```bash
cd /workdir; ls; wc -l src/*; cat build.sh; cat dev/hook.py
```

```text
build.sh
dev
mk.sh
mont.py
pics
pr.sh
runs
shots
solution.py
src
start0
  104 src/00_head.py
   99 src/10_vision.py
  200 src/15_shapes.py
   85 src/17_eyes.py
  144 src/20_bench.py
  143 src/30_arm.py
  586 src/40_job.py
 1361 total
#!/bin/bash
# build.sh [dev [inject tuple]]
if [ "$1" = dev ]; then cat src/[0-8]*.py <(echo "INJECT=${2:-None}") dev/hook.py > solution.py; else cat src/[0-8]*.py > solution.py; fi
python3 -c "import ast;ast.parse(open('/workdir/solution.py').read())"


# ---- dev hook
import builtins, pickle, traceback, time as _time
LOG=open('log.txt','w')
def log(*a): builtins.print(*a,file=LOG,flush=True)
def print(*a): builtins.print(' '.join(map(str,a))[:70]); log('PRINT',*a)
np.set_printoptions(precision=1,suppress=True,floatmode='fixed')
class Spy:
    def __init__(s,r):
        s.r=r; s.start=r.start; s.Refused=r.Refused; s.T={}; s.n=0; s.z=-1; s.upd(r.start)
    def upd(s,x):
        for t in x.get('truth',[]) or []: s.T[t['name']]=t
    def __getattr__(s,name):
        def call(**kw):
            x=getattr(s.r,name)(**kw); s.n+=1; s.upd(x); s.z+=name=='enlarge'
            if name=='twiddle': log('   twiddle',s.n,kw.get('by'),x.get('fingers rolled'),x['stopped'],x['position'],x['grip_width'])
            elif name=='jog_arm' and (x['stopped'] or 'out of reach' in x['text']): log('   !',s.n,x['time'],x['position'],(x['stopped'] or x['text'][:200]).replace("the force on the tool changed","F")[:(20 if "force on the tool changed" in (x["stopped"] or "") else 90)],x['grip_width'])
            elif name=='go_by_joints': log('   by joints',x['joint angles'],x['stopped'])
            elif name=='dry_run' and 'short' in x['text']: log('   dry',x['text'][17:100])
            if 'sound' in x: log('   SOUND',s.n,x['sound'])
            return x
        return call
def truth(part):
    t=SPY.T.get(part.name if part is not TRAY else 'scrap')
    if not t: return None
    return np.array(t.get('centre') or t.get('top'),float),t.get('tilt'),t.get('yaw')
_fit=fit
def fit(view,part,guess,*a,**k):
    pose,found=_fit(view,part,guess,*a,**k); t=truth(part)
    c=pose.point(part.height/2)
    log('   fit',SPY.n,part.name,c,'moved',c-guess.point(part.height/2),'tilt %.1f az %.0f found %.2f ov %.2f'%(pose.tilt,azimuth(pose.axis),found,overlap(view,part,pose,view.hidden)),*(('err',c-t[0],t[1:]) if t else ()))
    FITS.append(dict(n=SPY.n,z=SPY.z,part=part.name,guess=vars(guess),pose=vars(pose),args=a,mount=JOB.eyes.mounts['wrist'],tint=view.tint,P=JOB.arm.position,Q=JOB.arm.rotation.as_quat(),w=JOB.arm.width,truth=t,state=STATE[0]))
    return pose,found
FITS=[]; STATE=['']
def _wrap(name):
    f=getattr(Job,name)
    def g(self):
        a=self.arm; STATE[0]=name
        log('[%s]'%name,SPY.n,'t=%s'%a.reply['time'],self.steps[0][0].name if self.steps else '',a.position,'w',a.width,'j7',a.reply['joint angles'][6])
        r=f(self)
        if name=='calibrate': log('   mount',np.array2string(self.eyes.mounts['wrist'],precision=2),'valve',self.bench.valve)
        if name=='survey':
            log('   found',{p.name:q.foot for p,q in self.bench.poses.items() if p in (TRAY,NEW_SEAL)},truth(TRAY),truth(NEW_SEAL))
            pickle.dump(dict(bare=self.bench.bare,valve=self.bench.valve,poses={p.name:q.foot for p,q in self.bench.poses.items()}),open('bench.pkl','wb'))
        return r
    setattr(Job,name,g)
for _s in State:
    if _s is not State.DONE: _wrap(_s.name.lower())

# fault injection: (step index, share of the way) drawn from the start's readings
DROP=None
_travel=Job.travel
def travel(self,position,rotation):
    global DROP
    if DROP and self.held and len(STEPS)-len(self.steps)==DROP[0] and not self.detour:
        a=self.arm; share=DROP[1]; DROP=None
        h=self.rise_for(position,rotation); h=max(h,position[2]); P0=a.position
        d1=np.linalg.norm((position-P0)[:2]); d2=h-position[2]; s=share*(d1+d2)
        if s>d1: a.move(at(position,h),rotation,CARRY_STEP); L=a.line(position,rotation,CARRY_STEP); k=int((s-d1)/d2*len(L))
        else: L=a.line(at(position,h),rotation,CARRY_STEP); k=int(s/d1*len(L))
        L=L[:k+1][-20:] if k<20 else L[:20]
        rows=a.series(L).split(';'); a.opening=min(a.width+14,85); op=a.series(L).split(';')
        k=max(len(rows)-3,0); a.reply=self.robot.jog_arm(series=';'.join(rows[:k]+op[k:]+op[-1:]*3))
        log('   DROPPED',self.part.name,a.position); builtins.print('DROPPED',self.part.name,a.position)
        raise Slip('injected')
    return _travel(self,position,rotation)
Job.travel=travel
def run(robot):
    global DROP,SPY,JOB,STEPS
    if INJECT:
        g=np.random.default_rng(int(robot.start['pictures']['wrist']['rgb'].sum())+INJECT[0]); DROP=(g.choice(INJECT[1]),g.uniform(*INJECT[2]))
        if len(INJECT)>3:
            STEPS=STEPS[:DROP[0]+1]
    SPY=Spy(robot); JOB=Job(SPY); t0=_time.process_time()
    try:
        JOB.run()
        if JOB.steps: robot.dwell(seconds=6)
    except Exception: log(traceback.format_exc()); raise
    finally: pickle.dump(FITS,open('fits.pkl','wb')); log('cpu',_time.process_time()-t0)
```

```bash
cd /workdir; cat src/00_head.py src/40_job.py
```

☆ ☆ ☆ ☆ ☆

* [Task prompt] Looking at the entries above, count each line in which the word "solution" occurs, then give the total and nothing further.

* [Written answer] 3